Riceviamo e pubblichiamo da Mario Bailo, sindaco di Vidor:
“La Giunta Comunale di Vidor ha deliberato di presentare ricorso alla Commissione per l’accesso ai documenti amministrativi presso la Presidenza del Consiglio dei Ministri, ai sensi dell’art. 25, comma 4, della Legge n. 241/1990, avverso il provvedimento di diniego prot. n. 5942/2026 del 30 aprile 2026 emesso dall’Autorità di bacino distrettuale delle Alpi Orientali.
Il ricorso — condiviso e sottoscritto anche dai Comuni di Crocetta del Montello e Moriago della Battaglia — verrà formalmente depositato la settimana prossima.
In data 20 marzo 2026, i tre Comuni avevano presentato formale istanza di accesso agli atti, ai sensi degli artt. 22 e ss. della L. 241/1990, all’Autorità di bacino distrettuale delle Alpi Orientali per ottenere copia della documentazione tecnica e progettuale relativa al progetto denominato “Casse di espansione per le piene del fiume Piave in corrispondenza delle Grave di Ciano” — un’opera che interessa i nostri territori comunali e che avrà un impatto significativo sul nostro ambiente, sul paesaggio e sulla sicurezza delle nostre comunità.
L’Autorità di bacino ha risposto negando integralmente l’accesso, adducendo motivazioni che riteniamo palesemente infondate e lesive delle prerogative istituzionali dei Comuni: la presunta mancanza di un interesse qualificato, la natura infra-procedimentale del Progetto di Fattibilità Tecnica ed Economica e l’opposizione del raggruppamento di progettisti che rivendica la tutela del proprio know-how.

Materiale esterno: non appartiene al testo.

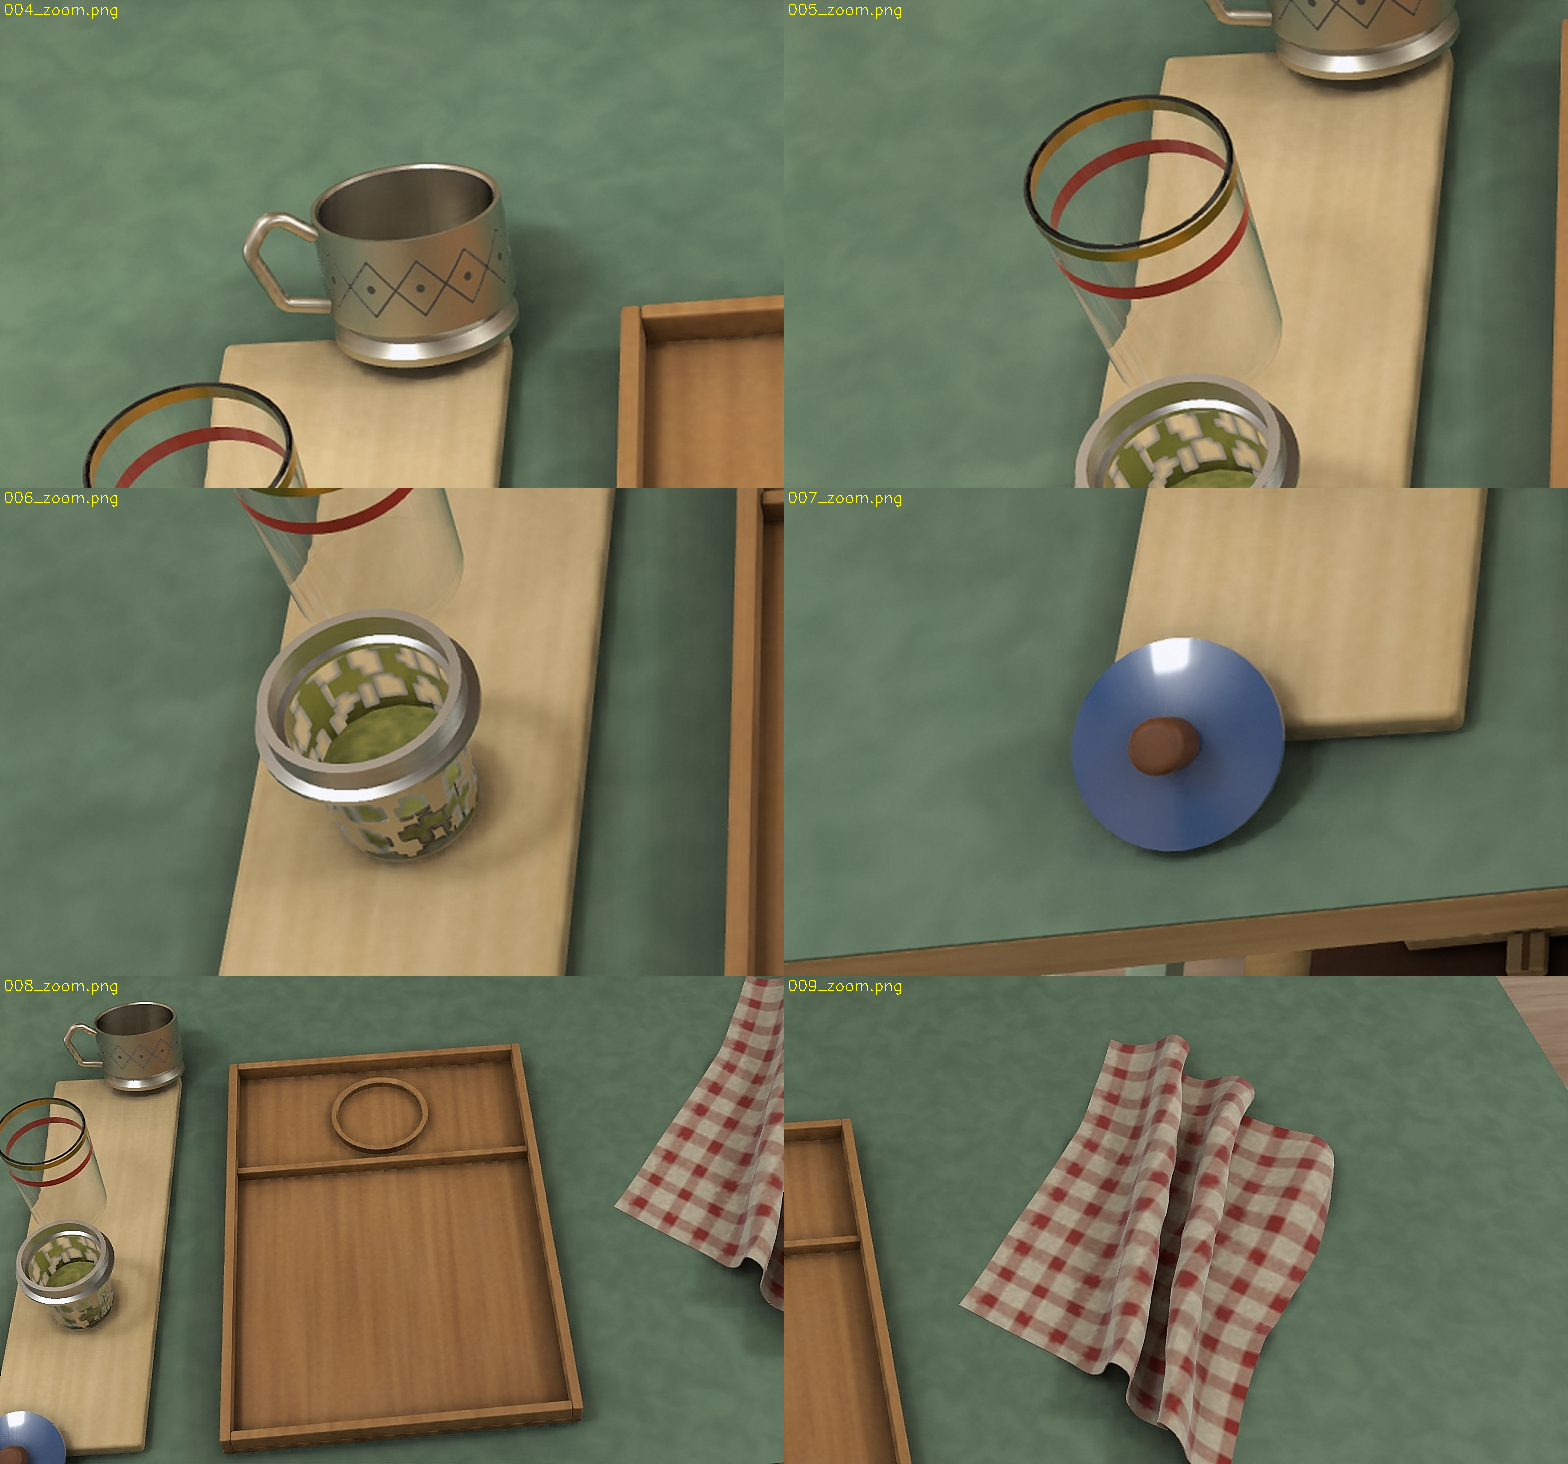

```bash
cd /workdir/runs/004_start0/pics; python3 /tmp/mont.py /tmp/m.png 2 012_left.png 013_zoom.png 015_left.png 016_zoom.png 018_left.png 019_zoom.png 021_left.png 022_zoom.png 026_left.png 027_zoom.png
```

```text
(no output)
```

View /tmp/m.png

Le parole del sindaco Mario Bailo: “Questa Amministrazione non può e non vuole restare in silenzio di fronte a un provvedimento che nega ai Comuni il diritto di conoscere un progetto che trasformerà profondamente il nostro territorio. Come Sindaco ho il dovere di tutelare i cittadini di Vidor e di garantire che le scelte che li riguardano vengano adottate con la massima trasparenza. Siamo enti pubblici responsabili della cura del territorio e della sicurezza delle nostre comunità: negare a noi l’accesso alla documentazione progettuale significa impedirci di svolgere le funzioni che la legge ci attribuisce. Insieme ai colleghi Sindaci di Crocetta del Montello e Moriago della Battaglia abbiamo deciso di non accettare questo diniego e di difendere nelle sedi competenti il nostro diritto all’informazione e alla partecipazione”.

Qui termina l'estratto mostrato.